All Critics (17) | Top Critics (7)

Audience Reviews for La Chinoise

  • Aug 19, 2011
    Political alienation and brain-washing is the center of Godard's improvisatory, "metaflimic" masterpiece that showcases the implications of brainless theoretical fanatism before the stage of finding out that those "clear images" sought won't come out of the blue if such theory is not put into practice. The metaphysical merging of philosophy and alternate thought in the minds of these pretentious students juxtaposed with Godard's metafilm jokes clearly emphasize this point of madness: political sides can be questioned, but true politics are constructed from own actions with clearly defined purposes behind. Marvellous intellectual discussion. Very, very impressive, Mr. Godard! 99/100
    Edgar C Super Reviewer
  • Mar 15, 2011
    So it's a satire? I struggled to understand what this film is about throughout most of the ninety-five minutes, and I blame part of my struggles on my own ignorance: I don't know the time, the political climate, or Godard well enough to have any context. What I do know is that this film is remarkably hard to watch. It's either too-deft satire or preaching with the fervor that would make a Baptist minister blush.
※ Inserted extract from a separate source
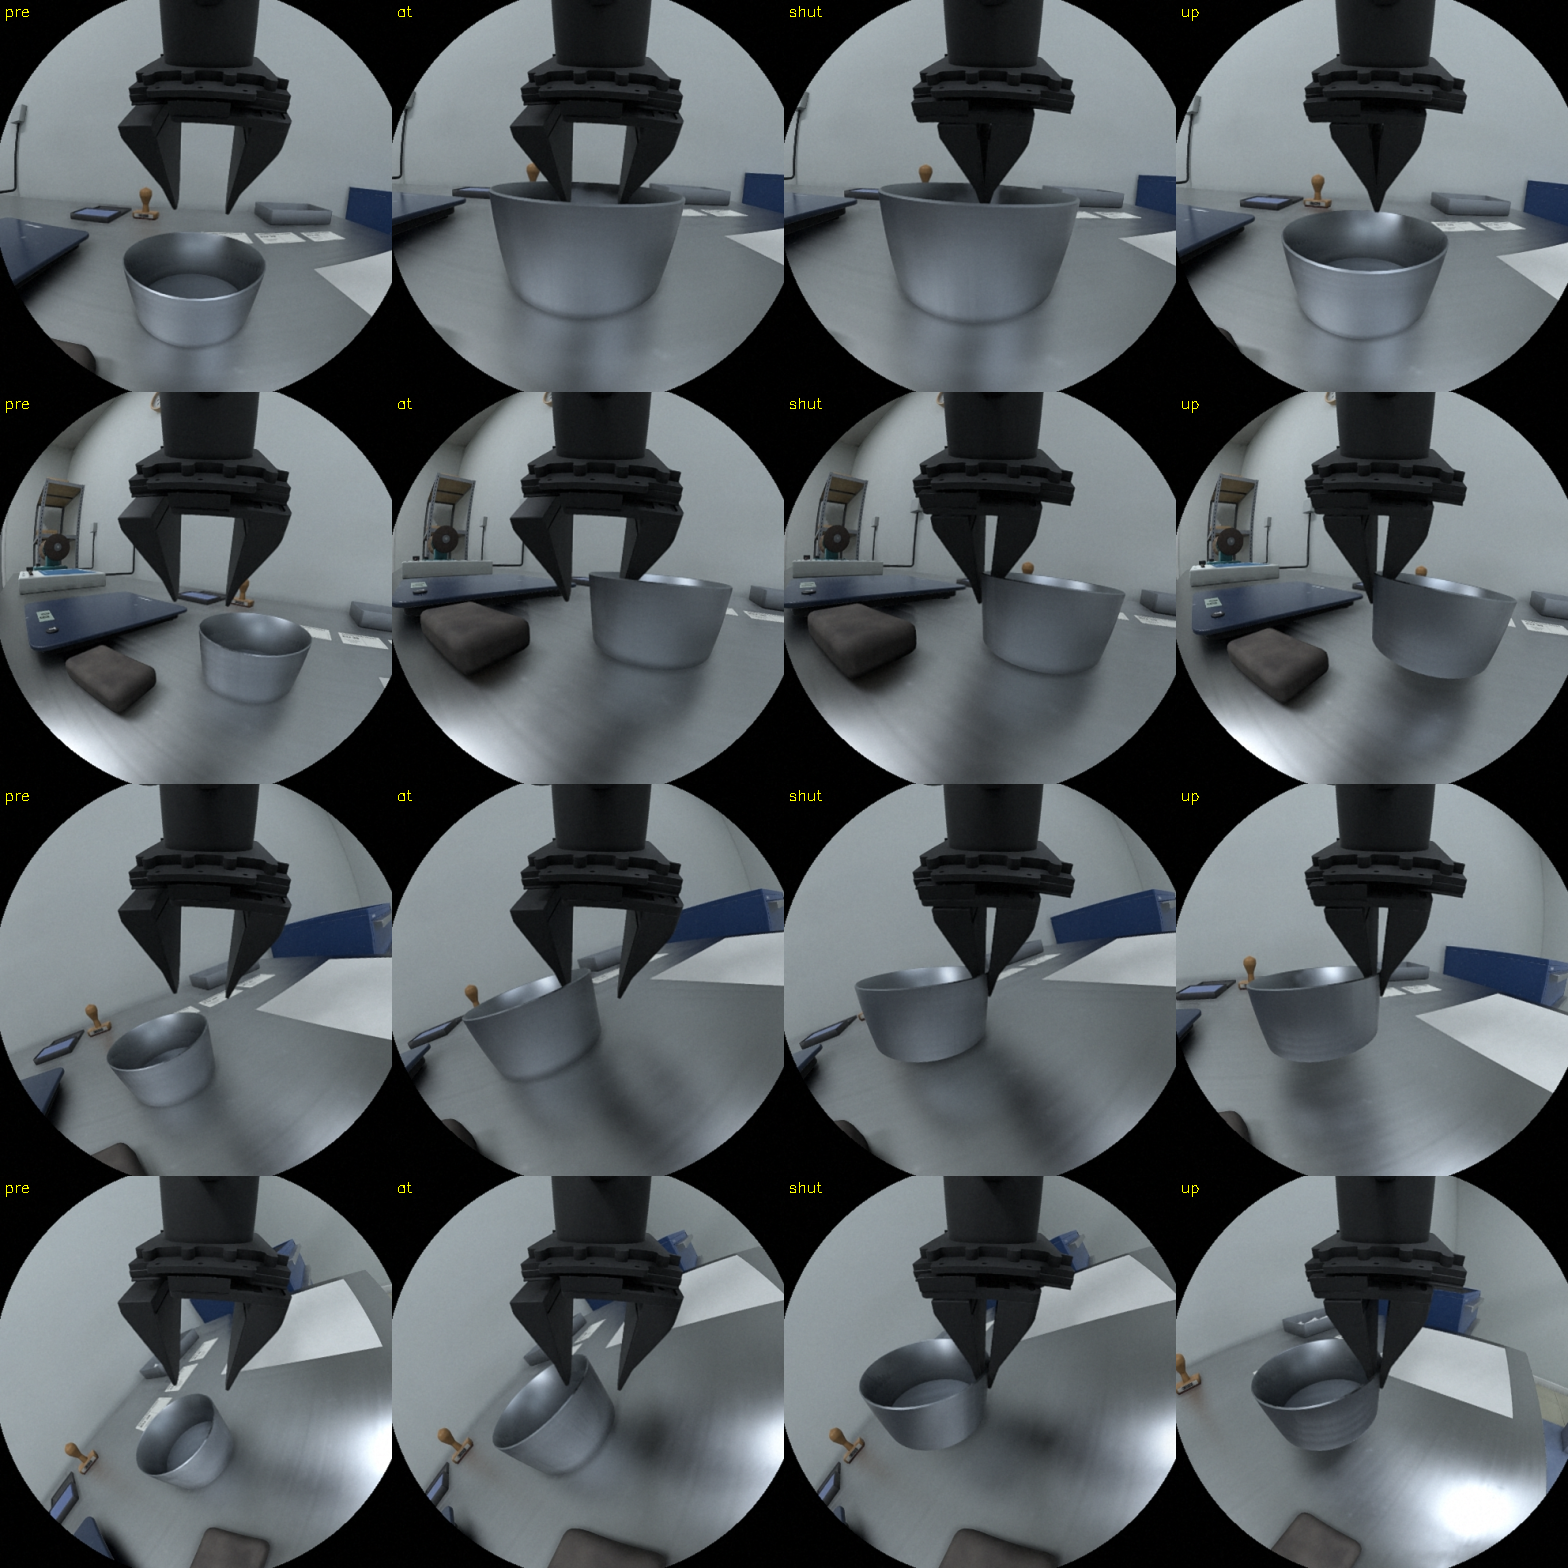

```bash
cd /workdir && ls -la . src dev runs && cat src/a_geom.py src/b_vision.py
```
It's either a disjointed film in the tradition of Brian De Palma's Hi, Mom or so post-structural that even Jacques Derrida is screaming, "What the fuck?" Either way, what I said about Masculin Feminin is not true here: though it is jumbled, it is not ultimately compelling. Rather, its effect is repelling.
    Jim H Super Reviewer
  • Apr 24, 2010
    political diatribe from a trio of college kids bored during one summer in Paris. I thought the film was boring and only the two female actresses kept my interest (and that was for their appearance, not their acting). Only for Godard enthusiasts, otherwise pass.
    alan j Super Reviewer
  • Feb 09, 2010
    One of Jean-Luc Godard's most bluntly political works, "La Chinoise" is not easy to watch. The characters recite speeches and quotes more than they "act," and the film is so packed with harsh edits and two-layer dialogue that watching it may require a few rest breaks. Furthermore, people not fluent in French (this includes me) will be handicapped because the subtitles do not adequately cover all the overlapping talk, radio announcements and handwritten text that flood the frames. (Suffice to say that walls and blackboards are never wasted if they present an opportunity to display slogans or lecture notes.) At first glance, "La Chinoise" comes off like a movie about ideology alone, where actors only serve to deliver Godard's agitprop rather than to exist as personalities. But eventually, a sense of narrative emerges. The story -- loosely based on Dostoyevsky's novel "The Possessed" -- centers on a small group of student radicals who share an apartment. They are financially comfortable and a bit sheltered from the real world, and this inexperience is crucial. Their passionate exchanges of Marxist/Maoist doctrine and complaints about society initially seem presented as weighty truths, but the students' naivete is more than evident by the film's end. Godard's own position remains ambiguous -- he seems to crave the oft-discussed socialist revolution, but just doesn't trust these kids to lead it. Jean-Pierre Leaud and Anne Wiazemsky (Godard's one-time wife) are engaging in difficult roles, while the shots are attractively overloaded with primary yellows, blues and (especially) reds. Notable elements include an extended train dialogue between Wiazemsky and philosopher Francis Jeanson, a botched assassination, a catchy Marxist pop song, novelty guns that transform into radios and movie cameras, Leaud's depiction of international policies via a table of country-themed sunglasses and Juliet Berto's comic portrayal of a Vietnamese peasant attacked with toy planes. Copies of Mao Tse-Tung's "Little Red Book" are absurdly piled everywhere, and of course Godard inserts plenty of clapboard shots and jarring photo stills to prevent anyone from becoming too comfortable.